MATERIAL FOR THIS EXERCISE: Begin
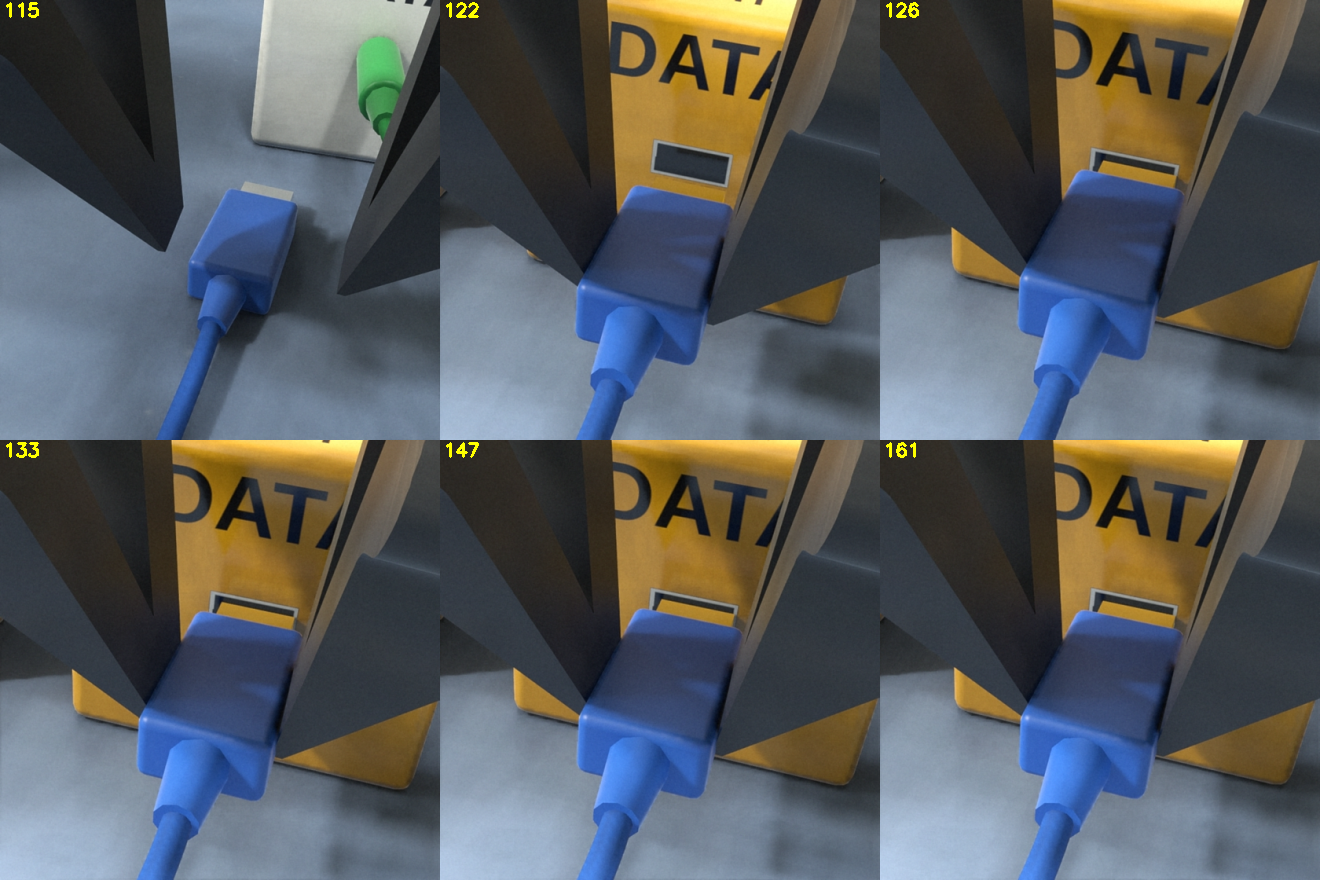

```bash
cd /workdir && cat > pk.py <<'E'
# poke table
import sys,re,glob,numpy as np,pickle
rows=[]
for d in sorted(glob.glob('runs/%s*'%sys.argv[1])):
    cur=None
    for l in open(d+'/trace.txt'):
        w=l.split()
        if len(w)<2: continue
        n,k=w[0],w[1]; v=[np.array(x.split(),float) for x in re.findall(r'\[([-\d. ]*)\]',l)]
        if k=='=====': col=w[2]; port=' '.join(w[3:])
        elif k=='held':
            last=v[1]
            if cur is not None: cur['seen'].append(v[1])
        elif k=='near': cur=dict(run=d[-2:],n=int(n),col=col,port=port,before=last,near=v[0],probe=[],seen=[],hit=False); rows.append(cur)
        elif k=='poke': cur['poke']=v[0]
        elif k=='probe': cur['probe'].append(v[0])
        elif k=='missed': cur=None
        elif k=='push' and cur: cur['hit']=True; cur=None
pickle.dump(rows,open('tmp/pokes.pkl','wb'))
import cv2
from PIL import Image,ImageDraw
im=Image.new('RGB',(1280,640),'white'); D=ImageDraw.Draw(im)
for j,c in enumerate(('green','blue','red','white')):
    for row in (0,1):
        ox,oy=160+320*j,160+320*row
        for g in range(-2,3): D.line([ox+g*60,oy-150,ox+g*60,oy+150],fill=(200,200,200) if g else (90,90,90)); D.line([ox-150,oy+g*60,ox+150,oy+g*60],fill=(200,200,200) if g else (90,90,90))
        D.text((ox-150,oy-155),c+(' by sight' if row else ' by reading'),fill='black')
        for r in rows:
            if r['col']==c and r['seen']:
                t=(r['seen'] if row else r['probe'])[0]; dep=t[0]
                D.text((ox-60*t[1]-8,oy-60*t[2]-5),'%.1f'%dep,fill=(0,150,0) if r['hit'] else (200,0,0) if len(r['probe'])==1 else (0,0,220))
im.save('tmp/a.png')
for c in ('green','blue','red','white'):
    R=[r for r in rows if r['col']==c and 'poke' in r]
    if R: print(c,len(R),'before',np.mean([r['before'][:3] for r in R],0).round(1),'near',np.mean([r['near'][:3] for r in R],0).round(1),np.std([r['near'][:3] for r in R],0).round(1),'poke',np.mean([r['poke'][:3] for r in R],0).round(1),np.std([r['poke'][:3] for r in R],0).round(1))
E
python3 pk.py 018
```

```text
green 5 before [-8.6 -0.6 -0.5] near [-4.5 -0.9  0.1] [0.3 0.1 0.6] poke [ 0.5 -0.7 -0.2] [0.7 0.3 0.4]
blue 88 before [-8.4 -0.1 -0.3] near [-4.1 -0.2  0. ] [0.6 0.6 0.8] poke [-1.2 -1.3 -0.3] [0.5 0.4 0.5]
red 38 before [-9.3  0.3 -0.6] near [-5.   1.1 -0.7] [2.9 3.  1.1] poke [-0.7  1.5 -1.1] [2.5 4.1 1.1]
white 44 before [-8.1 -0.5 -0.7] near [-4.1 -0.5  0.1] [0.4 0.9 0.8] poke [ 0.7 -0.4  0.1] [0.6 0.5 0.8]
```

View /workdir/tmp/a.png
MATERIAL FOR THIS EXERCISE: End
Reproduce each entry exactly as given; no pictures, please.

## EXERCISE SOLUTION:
```bash
cd /workdir && cat > pk.py <<'E'
# poke table
import sys,re,glob,numpy as np,pickle
rows=[]
for d in sorted(glob.glob('runs/%s*'%sys.argv[1])):
    cur=None
    for l in open(d+'/trace.txt'):
        w=l.split()
        if len(w)<2: continue
        n,k=w[0],w[1]; v=[np.array(x.split(),float) for x in re.findall(r'\[([-\d. ]*)\]',l)]
        if k=='=====': col=w[2]; port=' '.join(w[3:])
        elif k=='held':
            last=v[1]
            if cur is not None: cur['seen'].append(v[1])
        elif k=='near': cur=dict(run=d[-2:],n=int(n),col=col,port=port,before=last,near=v[0],probe=[],seen=[],hit=False); rows.append(cur)
        elif k=='poke': cur['poke']=v[0]
        elif k=='probe': cur['probe'].append(v[0])
        elif k=='missed': cur=None
        elif k=='push' and cur: cur['hit']=True; cur=None
pickle.dump(rows,open('tmp/pokes.pkl','wb'))
import cv2
from PIL import Image,ImageDraw
im=Image.new('RGB',(1280,640),'white'); D=ImageDraw.Draw(im)
for j,c in enumerate(('green','blue','red','white')):
    for row in (0,1):
        ox,oy=160+320*j,160+320*row
        for g in range(-2,3): D.line([ox+g*60,oy-150,ox+g*60,oy+150],fill=(200,200,200) if g else (90,90,90)); D.line([ox-150,oy+g*60,ox+150,oy+g*60],fill=(200,200,200) if g else (90,90,90))
        D.text((ox-150,oy-155),c+(' by sight' if row else ' by reading'),fill='black')
        for r in rows:
            if r['col']==c and r['seen']:
                t=(r['seen'] if row else r['probe'])[0]; dep=t[0]
                D.text((ox-60*t[1]-8,oy-60*t[2]-5),'%.1f'%dep,fill=(0,150,0) if r['hit'] else (200,0,0) if len(r['probe'])==1 else (0,0,220))
im.save('tmp/a.png')
for c in ('green','blue','red','white'):
    R=[r for r in rows if r['col']==c and 'poke' in r]
    if R: print(c,len(R),'before',np.mean([r['before'][:3] for r in R],0).round(1),'near',np.mean([r['near'][:3] for r in R],0).round(1),np.std([r['near'][:3] for r in R],0).round(1),'poke',np.mean([r['poke'][:3] for r in R],0).round(1),np.std([r['poke'][:3] for r in R],0).round(1))
E
python3 pk.py 018
```

```text
green 5 before [-8.6 -0.6 -0.5] near [-4.5 -0.9  0.1] [0.3 0.1 0.6] poke [ 0.5 -0.7 -0.2] [0.7 0.3 0.4]
blue 88 before [-8.4 -0.1 -0.3] near [-4.1 -0.2  0. ] [0.6 0.6 0.8] poke [-1.2 -1.3 -0.3] [0.5 0.4 0.5]
red 38 before [-9.3  0.3 -0.6] near [-5.   1.1 -0.7] [2.9 3.  1.1] poke [-0.7  1.5 -1.1] [2.5 4.1 1.1]
white 44 before [-8.1 -0.5 -0.7] near [-4.1 -0.5  0.1] [0.4 0.9 0.8] poke [ 0.7 -0.4  0.1] [0.6 0.5 0.8]
```

View /workdir/tmp/a.png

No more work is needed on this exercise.